Normally, a politician’s self-depiction should be considered self-serving fluff unless proven otherwise. But the book predates any hints of his interest in elective office. What’s more, it’s so stuffed with impolitic statements that it’s unimaginable that Franken could have contemplated ever running for office when he wrote it. He pokes fun at Christianity (“[W]ill someone explain to me how Jesus can be both the son of God and also God?”), calls Ted Kennedy “bloated,” and casually admits that “I’d make a terrible politician.”

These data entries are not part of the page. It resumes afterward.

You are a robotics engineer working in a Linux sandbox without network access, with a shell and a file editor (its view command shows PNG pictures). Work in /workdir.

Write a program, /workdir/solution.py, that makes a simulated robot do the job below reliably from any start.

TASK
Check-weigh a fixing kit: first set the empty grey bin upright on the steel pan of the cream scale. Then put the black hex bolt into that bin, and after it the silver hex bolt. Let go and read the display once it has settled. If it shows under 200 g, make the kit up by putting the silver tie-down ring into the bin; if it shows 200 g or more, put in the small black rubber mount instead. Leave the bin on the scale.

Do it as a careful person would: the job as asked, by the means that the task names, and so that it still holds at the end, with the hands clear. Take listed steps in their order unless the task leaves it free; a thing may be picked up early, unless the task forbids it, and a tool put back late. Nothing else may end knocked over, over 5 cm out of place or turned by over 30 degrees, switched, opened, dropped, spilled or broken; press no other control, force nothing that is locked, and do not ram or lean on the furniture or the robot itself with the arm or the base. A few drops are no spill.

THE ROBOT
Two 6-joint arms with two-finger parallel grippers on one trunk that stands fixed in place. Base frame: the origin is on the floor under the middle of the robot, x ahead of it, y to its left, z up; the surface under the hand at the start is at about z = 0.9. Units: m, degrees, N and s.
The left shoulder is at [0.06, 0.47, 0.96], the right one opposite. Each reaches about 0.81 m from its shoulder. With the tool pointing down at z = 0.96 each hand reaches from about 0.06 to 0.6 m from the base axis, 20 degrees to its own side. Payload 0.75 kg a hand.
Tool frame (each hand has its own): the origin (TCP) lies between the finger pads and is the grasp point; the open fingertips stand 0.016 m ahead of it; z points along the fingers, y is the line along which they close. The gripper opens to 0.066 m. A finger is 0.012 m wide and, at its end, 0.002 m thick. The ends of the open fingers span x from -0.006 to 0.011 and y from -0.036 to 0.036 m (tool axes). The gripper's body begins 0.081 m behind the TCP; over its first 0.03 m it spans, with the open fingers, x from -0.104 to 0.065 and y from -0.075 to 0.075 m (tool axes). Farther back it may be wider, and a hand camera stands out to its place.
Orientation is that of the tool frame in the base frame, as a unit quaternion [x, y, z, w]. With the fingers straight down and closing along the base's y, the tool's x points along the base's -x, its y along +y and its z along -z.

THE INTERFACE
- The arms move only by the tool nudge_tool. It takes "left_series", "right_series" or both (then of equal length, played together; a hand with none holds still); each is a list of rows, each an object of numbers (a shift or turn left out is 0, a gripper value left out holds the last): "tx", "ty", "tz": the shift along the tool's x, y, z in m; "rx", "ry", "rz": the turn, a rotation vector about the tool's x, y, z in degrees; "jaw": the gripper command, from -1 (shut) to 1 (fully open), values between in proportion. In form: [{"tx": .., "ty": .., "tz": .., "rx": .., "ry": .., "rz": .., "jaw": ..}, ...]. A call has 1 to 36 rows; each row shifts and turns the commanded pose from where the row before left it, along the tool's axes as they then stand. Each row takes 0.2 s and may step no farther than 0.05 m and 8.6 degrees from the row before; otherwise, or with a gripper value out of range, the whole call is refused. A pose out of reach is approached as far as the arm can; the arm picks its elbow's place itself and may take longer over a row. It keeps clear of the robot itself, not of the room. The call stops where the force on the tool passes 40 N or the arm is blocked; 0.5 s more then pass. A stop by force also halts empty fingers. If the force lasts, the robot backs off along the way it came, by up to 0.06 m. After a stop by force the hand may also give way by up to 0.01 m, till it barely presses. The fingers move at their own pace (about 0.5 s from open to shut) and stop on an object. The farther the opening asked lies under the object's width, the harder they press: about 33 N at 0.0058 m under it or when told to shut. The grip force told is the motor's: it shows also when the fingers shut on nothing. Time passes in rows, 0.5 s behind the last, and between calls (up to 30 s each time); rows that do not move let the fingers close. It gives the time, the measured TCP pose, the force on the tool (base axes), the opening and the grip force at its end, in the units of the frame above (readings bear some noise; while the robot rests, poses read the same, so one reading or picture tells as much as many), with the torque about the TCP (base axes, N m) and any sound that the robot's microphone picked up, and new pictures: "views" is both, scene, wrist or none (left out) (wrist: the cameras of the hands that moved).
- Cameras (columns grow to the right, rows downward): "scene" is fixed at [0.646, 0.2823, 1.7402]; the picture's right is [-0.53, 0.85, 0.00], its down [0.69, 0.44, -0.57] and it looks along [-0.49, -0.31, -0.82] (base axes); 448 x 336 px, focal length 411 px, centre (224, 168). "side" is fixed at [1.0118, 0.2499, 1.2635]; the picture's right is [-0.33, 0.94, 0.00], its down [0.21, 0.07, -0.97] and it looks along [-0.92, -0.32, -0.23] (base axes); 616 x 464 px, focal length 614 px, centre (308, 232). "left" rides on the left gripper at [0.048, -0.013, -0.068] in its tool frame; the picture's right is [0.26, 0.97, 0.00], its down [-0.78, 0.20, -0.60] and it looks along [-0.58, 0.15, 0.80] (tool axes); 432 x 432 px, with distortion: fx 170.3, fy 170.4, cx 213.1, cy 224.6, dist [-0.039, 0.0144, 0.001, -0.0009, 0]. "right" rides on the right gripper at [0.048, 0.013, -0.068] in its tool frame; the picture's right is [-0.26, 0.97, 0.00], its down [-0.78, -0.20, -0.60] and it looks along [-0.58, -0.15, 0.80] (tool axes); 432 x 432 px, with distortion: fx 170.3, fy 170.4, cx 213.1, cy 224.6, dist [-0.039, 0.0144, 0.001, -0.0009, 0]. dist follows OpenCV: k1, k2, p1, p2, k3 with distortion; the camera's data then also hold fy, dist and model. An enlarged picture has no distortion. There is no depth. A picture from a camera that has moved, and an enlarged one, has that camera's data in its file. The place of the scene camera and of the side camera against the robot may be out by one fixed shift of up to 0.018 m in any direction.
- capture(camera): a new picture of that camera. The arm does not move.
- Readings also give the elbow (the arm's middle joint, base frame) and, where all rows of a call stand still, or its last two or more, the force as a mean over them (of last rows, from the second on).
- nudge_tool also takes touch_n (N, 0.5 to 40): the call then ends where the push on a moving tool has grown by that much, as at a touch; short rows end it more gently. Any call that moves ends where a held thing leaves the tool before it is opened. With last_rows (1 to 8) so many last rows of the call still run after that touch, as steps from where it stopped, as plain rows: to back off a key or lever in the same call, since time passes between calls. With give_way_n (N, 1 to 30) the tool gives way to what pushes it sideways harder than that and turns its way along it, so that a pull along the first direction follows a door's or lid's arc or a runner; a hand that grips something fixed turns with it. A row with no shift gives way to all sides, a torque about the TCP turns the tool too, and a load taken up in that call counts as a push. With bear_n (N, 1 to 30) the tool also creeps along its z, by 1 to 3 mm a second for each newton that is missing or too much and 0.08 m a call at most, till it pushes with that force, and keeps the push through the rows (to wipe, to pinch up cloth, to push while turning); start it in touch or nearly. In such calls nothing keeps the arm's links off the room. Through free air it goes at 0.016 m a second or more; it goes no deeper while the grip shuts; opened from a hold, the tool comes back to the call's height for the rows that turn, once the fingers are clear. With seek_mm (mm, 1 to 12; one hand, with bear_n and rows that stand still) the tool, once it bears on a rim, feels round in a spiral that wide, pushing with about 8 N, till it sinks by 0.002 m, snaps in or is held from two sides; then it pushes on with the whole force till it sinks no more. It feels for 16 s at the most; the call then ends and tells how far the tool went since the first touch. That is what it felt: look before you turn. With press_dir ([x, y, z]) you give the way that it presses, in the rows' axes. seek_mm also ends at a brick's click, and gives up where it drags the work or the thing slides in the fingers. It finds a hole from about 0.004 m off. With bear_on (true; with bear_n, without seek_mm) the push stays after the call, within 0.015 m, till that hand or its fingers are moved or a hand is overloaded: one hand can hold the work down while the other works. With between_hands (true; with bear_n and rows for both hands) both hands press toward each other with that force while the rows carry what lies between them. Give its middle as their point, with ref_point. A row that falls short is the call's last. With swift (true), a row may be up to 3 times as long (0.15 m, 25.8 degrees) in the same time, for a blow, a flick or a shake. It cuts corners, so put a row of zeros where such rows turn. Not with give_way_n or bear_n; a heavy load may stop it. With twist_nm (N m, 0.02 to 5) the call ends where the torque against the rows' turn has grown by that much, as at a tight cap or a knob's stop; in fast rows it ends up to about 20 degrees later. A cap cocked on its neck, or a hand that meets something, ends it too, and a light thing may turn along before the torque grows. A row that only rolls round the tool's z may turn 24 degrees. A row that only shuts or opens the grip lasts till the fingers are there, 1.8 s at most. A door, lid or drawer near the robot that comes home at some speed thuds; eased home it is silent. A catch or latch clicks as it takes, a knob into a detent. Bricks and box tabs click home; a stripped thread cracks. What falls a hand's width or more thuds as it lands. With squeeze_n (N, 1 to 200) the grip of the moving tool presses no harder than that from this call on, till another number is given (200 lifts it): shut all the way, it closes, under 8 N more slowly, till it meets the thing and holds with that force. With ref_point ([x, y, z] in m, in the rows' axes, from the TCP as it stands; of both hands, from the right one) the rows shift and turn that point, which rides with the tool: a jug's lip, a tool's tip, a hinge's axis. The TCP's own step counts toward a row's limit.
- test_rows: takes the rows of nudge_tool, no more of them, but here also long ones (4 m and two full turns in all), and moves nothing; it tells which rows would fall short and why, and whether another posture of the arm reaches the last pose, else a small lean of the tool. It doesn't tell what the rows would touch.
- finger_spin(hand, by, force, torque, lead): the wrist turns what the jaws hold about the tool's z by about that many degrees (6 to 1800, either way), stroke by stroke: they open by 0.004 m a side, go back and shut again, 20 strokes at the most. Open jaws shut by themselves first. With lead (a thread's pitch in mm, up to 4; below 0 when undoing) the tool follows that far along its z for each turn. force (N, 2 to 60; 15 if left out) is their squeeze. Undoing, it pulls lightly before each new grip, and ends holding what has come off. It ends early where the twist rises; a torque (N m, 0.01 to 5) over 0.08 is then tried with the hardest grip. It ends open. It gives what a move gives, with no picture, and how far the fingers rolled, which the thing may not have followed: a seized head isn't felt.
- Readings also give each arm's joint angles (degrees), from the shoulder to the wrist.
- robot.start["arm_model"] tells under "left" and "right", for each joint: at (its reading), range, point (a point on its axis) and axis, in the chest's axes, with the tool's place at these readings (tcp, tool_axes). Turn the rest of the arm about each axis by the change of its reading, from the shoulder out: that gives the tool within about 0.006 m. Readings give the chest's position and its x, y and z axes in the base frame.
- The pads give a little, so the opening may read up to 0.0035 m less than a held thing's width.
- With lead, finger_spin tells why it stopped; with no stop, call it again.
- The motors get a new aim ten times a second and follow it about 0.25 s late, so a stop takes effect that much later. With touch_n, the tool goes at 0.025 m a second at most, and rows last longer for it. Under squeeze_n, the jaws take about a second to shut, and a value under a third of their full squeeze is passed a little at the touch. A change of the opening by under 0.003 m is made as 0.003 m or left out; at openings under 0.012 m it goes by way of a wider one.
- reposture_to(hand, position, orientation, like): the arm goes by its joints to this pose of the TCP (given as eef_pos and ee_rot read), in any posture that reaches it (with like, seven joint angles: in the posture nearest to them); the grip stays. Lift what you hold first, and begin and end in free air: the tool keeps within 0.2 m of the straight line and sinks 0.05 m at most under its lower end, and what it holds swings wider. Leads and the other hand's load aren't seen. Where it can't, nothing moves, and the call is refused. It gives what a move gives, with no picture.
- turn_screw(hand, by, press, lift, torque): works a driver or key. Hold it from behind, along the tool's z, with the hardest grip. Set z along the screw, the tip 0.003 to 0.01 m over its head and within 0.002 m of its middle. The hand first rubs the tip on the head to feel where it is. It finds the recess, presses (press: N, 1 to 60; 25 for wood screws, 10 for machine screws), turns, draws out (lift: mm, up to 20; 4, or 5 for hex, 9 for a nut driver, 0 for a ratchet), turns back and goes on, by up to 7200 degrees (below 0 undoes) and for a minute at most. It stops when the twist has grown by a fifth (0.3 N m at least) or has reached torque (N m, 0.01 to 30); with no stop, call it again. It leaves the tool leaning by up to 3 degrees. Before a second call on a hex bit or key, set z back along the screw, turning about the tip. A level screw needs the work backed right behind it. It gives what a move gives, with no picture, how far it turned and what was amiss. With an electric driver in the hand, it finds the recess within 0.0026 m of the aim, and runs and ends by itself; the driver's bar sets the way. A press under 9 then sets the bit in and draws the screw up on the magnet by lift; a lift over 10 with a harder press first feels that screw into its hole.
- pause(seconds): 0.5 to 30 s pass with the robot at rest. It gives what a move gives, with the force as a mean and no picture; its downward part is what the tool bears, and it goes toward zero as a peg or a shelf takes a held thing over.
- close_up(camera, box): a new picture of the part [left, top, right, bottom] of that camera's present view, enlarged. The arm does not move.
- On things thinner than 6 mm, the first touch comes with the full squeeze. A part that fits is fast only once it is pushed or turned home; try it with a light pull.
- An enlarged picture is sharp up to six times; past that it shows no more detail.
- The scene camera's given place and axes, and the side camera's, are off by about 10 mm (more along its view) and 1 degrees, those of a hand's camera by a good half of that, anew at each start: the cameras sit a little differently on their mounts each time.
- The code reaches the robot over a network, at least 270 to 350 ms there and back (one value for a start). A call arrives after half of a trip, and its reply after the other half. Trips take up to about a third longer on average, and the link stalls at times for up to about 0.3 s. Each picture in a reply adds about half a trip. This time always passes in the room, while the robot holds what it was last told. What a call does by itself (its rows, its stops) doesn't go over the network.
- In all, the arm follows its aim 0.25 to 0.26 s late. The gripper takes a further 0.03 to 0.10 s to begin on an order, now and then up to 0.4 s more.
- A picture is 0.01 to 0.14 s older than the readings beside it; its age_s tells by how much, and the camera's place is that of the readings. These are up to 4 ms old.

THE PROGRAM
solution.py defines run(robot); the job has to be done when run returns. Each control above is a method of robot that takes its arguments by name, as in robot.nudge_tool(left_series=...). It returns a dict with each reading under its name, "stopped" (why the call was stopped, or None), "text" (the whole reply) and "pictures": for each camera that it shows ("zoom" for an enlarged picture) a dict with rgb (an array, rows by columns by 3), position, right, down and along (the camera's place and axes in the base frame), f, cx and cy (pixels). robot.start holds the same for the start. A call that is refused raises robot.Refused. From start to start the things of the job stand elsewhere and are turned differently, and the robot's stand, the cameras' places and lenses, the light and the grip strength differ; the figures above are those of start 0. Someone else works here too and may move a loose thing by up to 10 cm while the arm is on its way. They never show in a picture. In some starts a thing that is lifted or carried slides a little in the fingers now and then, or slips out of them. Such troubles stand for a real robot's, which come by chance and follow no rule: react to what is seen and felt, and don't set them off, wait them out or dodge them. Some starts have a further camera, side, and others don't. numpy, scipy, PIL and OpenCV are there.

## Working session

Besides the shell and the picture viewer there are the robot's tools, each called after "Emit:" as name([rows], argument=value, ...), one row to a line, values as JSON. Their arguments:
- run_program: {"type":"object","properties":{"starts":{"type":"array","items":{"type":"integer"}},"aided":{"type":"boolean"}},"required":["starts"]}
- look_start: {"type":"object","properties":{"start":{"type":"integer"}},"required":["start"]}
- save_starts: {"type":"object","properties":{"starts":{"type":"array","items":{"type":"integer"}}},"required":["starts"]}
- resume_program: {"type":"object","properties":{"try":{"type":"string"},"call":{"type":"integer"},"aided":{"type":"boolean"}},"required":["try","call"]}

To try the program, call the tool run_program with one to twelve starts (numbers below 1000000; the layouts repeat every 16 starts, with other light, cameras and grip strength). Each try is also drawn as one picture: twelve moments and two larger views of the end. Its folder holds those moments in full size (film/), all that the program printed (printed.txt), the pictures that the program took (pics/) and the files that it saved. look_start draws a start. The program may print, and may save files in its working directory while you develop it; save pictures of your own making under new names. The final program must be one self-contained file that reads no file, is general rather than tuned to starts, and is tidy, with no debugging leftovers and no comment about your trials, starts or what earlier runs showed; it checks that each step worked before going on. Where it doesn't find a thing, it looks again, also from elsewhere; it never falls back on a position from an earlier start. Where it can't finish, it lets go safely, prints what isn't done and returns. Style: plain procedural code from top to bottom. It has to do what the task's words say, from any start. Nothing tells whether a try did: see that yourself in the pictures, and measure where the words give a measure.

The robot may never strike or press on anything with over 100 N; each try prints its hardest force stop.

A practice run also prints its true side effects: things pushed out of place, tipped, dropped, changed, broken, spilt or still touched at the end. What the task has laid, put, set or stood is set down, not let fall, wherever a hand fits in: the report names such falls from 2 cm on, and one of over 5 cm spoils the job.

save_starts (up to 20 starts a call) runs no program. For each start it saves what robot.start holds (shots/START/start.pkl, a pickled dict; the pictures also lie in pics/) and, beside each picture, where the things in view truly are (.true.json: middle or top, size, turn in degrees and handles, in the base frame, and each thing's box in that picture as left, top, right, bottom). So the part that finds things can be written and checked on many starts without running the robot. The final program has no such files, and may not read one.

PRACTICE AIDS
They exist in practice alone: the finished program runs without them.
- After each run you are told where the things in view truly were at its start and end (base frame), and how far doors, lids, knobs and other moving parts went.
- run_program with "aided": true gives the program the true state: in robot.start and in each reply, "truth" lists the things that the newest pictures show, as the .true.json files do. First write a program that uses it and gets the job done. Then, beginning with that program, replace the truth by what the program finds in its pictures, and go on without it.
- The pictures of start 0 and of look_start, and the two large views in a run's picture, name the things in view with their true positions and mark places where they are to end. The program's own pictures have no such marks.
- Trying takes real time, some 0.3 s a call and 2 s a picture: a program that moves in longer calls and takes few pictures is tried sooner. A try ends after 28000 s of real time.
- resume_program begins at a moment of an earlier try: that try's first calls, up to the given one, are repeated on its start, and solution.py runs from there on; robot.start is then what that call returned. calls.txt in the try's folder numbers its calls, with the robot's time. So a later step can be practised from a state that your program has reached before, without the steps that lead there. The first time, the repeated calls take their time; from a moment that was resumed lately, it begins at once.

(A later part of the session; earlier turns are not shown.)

The most surprising thing about Franken’s oeuvre is that, as good a satirist as he is, he’s clearly smarter than he is funny. Dave Barry once famously defined a sense of humor as a “measurement of the extent to which we realize that we are trapped in a world almost totally devoid of reason.” Franken has an infinite faith in the power of reason. Time and again, he tries to present his adversaries with detailed rebuttals and gets nowhere. One book has a small moment of triumph, in which he badgers House budget committee Chairman John Kasich into admitting that Republicans were employing a misleading measure of their plans to cut Medicare. “I took a few victory laps around the table,” he writes. Franken doesn’t write, however, that Kasich and his fellow Republicans continued to brandish the misleading statistic anyway.

I would guess that Franken is running for the Senate because he thinks he will have moments like these, when the superior force of his reason will carry the day. I have never seen or heard of a successful politician who thinks like this. I can’t imagine he’ll find politics anything but a crushing disappointment. But I’m eager to see him try.